Come sto bene

Pubblicato il 25-11-2013

di Flaminia Morandi

Maximino Cerezo Barredo, Gesùdi Flaminia Morandi - Torino, si dice, è al sessantottesimo posto per la qualità della vita, Agrigento all’ultimo, Trieste al primo, la città dove si vive meglio in Italia. Ma la furia statistica del nostro tempo pretende di misurare anche la qualità della vita delle persone secondo dei parametri di soddisfazione e di piacere: la vita è di qualità – dunque degna di essere vissuta – se c’è salute, intelligenza, cultura, benessere e un bell’ambiente intorno, meglio se non inquinato. La banalità coincide con il luogo comune: entrambi modi di conoscenza lontani dalla visione cristiana della vita.

Basterebbe leggere il Vangelo; o se si preferisce il libro della Sapienza, uno dei testi dell’Antico Testamento più vicini nel tempo alla scrittura dei Vangeli e che la Chiesa primitiva, con lo sguardo della Resurrezione, ha letto come un anticipo del Nuovo Testamento, come un libro che insegna all’uomo a stare al mondo secondo una mentalità cristiana. Beate le sterili, beati gli eunuchi, beati quelli che muoiono prematuramente, vi si legge; beate cioè quelle persone disprezzate secondo il metro di giudizio della società corrente: beate se riconoscono nella loro condizione di vita senza qualità la visita del Dio Vivente. Beati, sì: la loro inferiorità apparente, se vissuta come una chiamata ad andare oltre l’apparenza, si rivela colma di novità, portatrice di una benedizione speciale e di un avvenire pieno di beatitudine.

Si può essere fecondi, ricchi, longevi, gonfi di soddisfazioni; eppure, se fecondità, ricchezza e consolazione sono espressioni dell’arroganza umana non sono affatto il bene ma solo l’espressione concreta del rifiuto dell’incontro con Dio, un modo per sottrarsi alla sua chiamata di verità. L’empio, dice il libro della Sapienza, è chi prende, carpisce per possederli, i doni o le opportunità, è l’individualista che si affanna ad afferrare per nutrire il proprio egoismo con tutto quello che crede lo allontani dalla morte. E invece i presunti beni di cui avidamente si appropria costituiscono per lui una morte senza ritorno.

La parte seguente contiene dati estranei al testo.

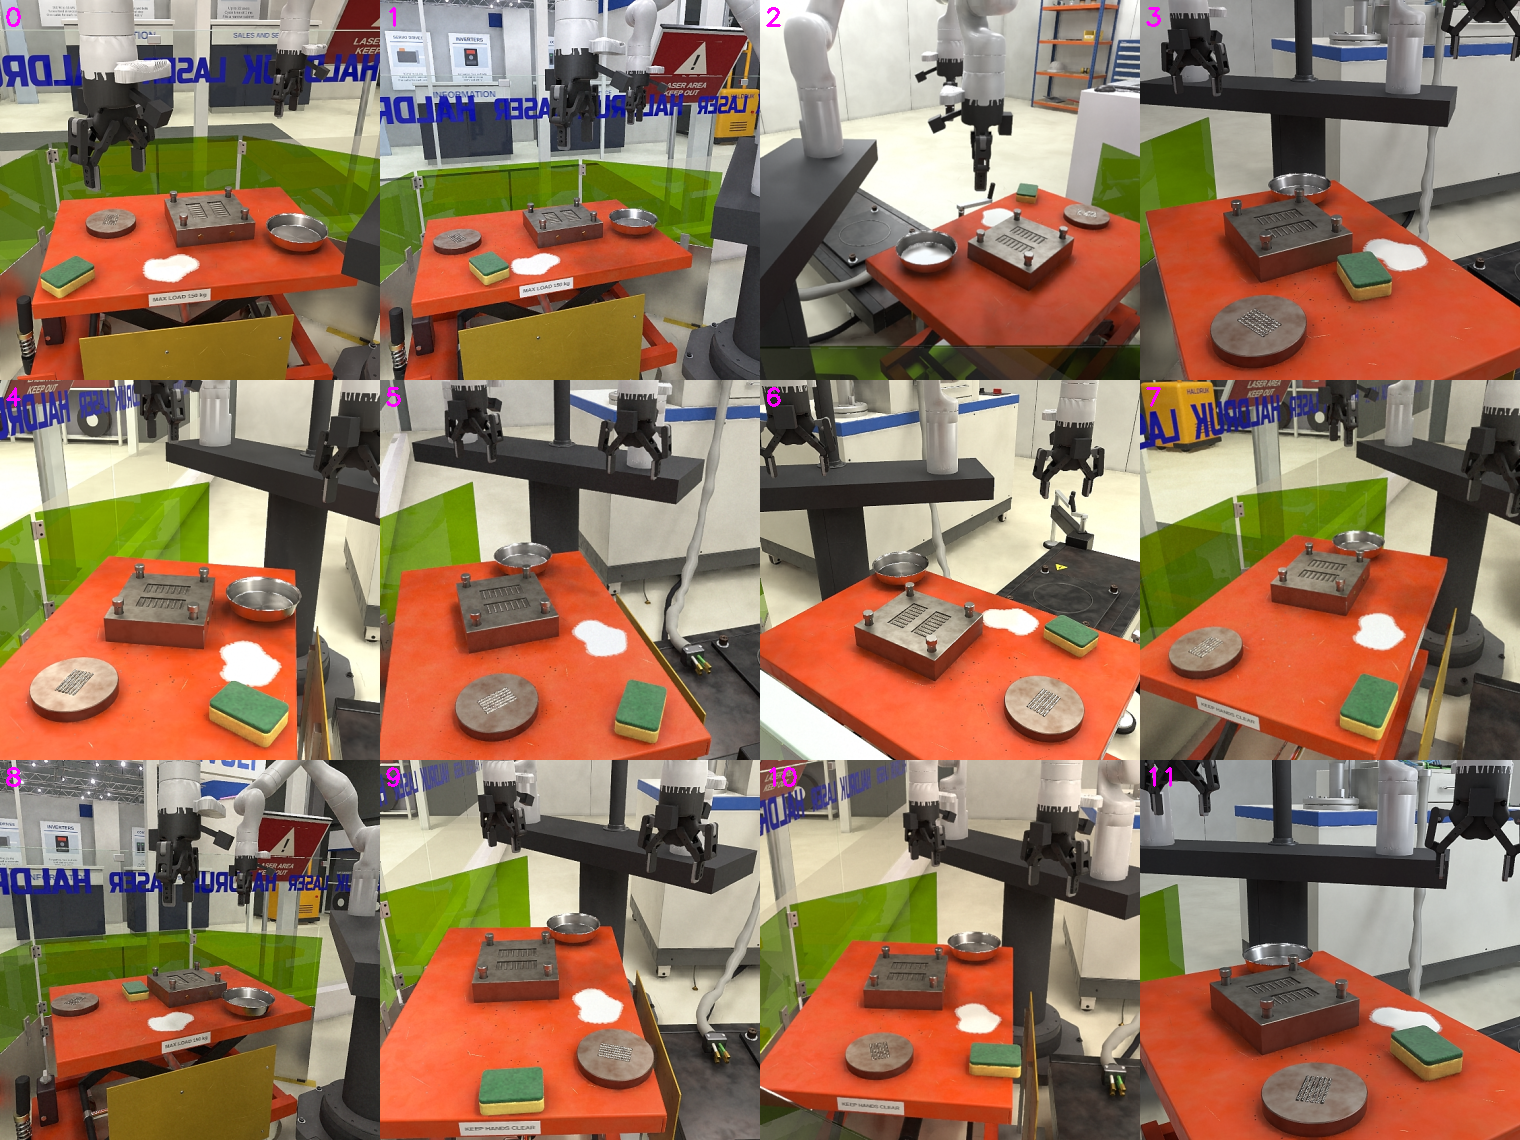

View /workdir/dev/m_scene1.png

Non muore al contrario il giusto, chi sa vedere nella propria debolezza la sua grande occasione di vita. La sua morte apparente è solo un esodo, il compimento di un viaggio che lo porta per sempre al sicuro, nel porto della Vita. Qui sta l’inganno dell’umanità: scambiare ciò che è apparente per verità e ciò che è vero, nella sua apparenza di debolezza, come un male da evitare, una minaccia da eliminare.

Diversa la scelta dei monaci, di quelli che si fanno “eunuchi per il regno di Dio” nei monasteri e nelle strade inquinate della nostra modernità: come Nilo l’Asceta, nobile, colto e ricco governatore di Costantinopoli, che valutò niente la sua apparente alta qualità della vita e andò a scavarsi una grotta sul Sinai. Di lui, morto probabilmente alla metà del V secolo, ci restano pagine vive di dolce sapienza: “Finché tu badi alla convenienza del corpo e la tua intelligenza si prende cura delle cose gradevoli della tua tenda, la vita beata è ancora lontana da te”.